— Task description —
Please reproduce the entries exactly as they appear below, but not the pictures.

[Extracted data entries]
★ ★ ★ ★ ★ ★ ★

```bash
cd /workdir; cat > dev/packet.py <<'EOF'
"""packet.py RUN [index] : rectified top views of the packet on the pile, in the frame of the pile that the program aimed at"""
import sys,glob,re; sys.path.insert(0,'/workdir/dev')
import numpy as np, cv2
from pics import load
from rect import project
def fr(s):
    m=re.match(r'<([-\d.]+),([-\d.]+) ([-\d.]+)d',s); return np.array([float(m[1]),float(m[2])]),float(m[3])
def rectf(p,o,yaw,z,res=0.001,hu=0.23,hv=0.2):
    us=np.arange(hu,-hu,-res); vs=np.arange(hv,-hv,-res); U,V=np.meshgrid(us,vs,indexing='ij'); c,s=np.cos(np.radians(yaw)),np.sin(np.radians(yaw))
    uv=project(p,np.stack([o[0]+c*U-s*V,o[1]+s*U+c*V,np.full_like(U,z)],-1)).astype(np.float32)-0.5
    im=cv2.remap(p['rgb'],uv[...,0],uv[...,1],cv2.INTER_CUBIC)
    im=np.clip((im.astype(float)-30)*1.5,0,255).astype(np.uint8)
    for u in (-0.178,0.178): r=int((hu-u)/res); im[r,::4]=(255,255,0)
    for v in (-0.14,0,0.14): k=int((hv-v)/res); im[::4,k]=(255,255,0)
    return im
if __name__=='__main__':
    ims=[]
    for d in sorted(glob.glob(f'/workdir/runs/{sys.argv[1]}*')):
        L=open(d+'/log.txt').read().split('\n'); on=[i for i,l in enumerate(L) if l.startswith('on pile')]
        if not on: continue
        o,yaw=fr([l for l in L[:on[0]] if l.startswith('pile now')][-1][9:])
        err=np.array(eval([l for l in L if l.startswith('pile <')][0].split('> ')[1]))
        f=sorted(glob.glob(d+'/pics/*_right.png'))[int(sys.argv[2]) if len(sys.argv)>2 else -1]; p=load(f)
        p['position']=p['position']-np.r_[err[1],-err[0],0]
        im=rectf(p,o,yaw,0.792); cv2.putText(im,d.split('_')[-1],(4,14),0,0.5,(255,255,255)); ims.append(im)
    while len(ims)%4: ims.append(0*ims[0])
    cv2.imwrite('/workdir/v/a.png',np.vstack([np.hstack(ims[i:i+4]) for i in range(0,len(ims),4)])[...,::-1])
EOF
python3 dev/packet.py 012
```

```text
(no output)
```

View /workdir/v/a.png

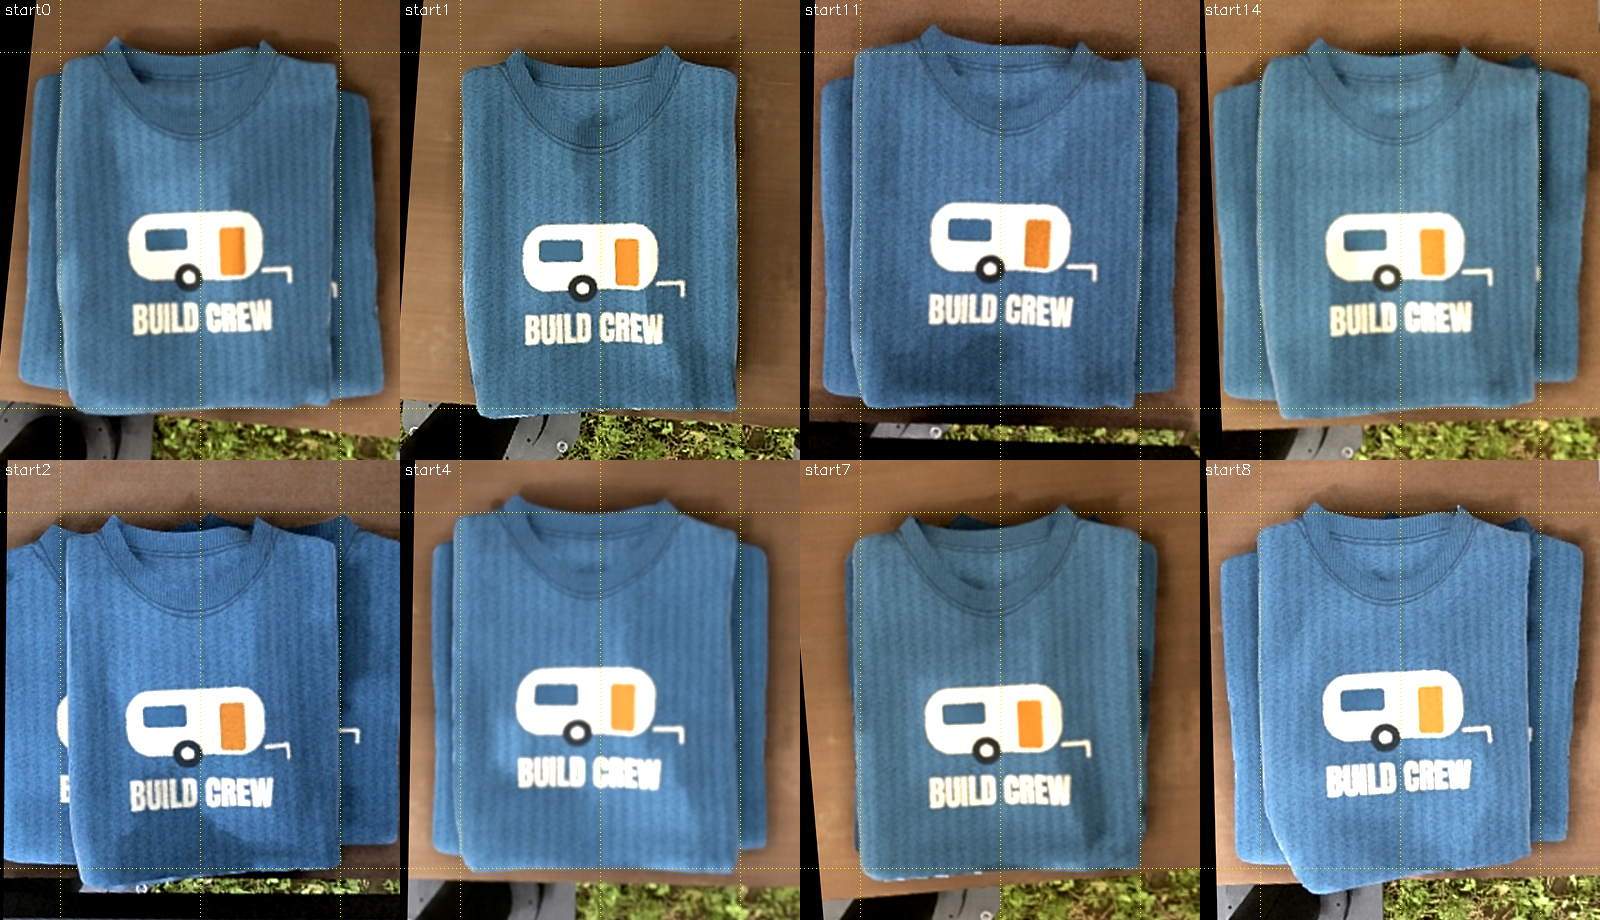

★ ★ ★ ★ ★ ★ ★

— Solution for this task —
```bash
cd /workdir; cat > dev/packet.py <<'EOF'
"""packet.py RUN [index] : rectified top views of the packet on the pile, in the frame of the pile that the program aimed at"""
import sys,glob,re; sys.path.insert(0,'/workdir/dev')
import numpy as np, cv2
from pics import load
from rect import project
def fr(s):
    m=re.match(r'<([-\d.]+),([-\d.]+) ([-\d.]+)d',s); return np.array([float(m[1]),float(m[2])]),float(m[3])
def rectf(p,o,yaw,z,res=0.001,hu=0.23,hv=0.2):
    us=np.arange(hu,-hu,-res); vs=np.arange(hv,-hv,-res); U,V=np.meshgrid(us,vs,indexing='ij'); c,s=np.cos(np.radians(yaw)),np.sin(np.radians(yaw))
    uv=project(p,np.stack([o[0]+c*U-s*V,o[1]+s*U+c*V,np.full_like(U,z)],-1)).astype(np.float32)-0.5
    im=cv2.remap(p['rgb'],uv[...,0],uv[...,1],cv2.INTER_CUBIC)
    im=np.clip((im.astype(float)-30)*1.5,0,255).astype(np.uint8)
    for u in (-0.178,0.178): r=int((hu-u)/res); im[r,::4]=(255,255,0)
    for v in (-0.14,0,0.14): k=int((hv-v)/res); im[::4,k]=(255,255,0)
    return im
if __name__=='__main__':
    ims=[]
    for d in sorted(glob.glob(f'/workdir/runs/{sys.argv[1]}*')):
        L=open(d+'/log.txt').read().split('\n'); on=[i for i,l in enumerate(L) if l.startswith('on pile')]
        if not on: continue
        o,yaw=fr([l for l in L[:on[0]] if l.startswith('pile now')][-1][9:])
        err=np.array(eval([l for l in L if l.startswith('pile <')][0].split('> ')[1]))
        f=sorted(glob.glob(d+'/pics/*_right.png'))[int(sys.argv[2]) if len(sys.argv)>2 else -1]; p=load(f)
        p['position']=p['position']-np.r_[err[1],-err[0],0]
        im=rectf(p,o,yaw,0.792); cv2.putText(im,d.split('_')[-1],(4,14),0,0.5,(255,255,255)); ims.append(im)
    while len(ims)%4: ims.append(0*ims[0])
    cv2.imwrite('/workdir/v/a.png',np.vstack([np.hstack(ims[i:i+4]) for i in range(0,len(ims),4)])[...,::-1])
EOF
python3 dev/packet.py 012
```

```text
(no output)
```

View /workdir/v/a.png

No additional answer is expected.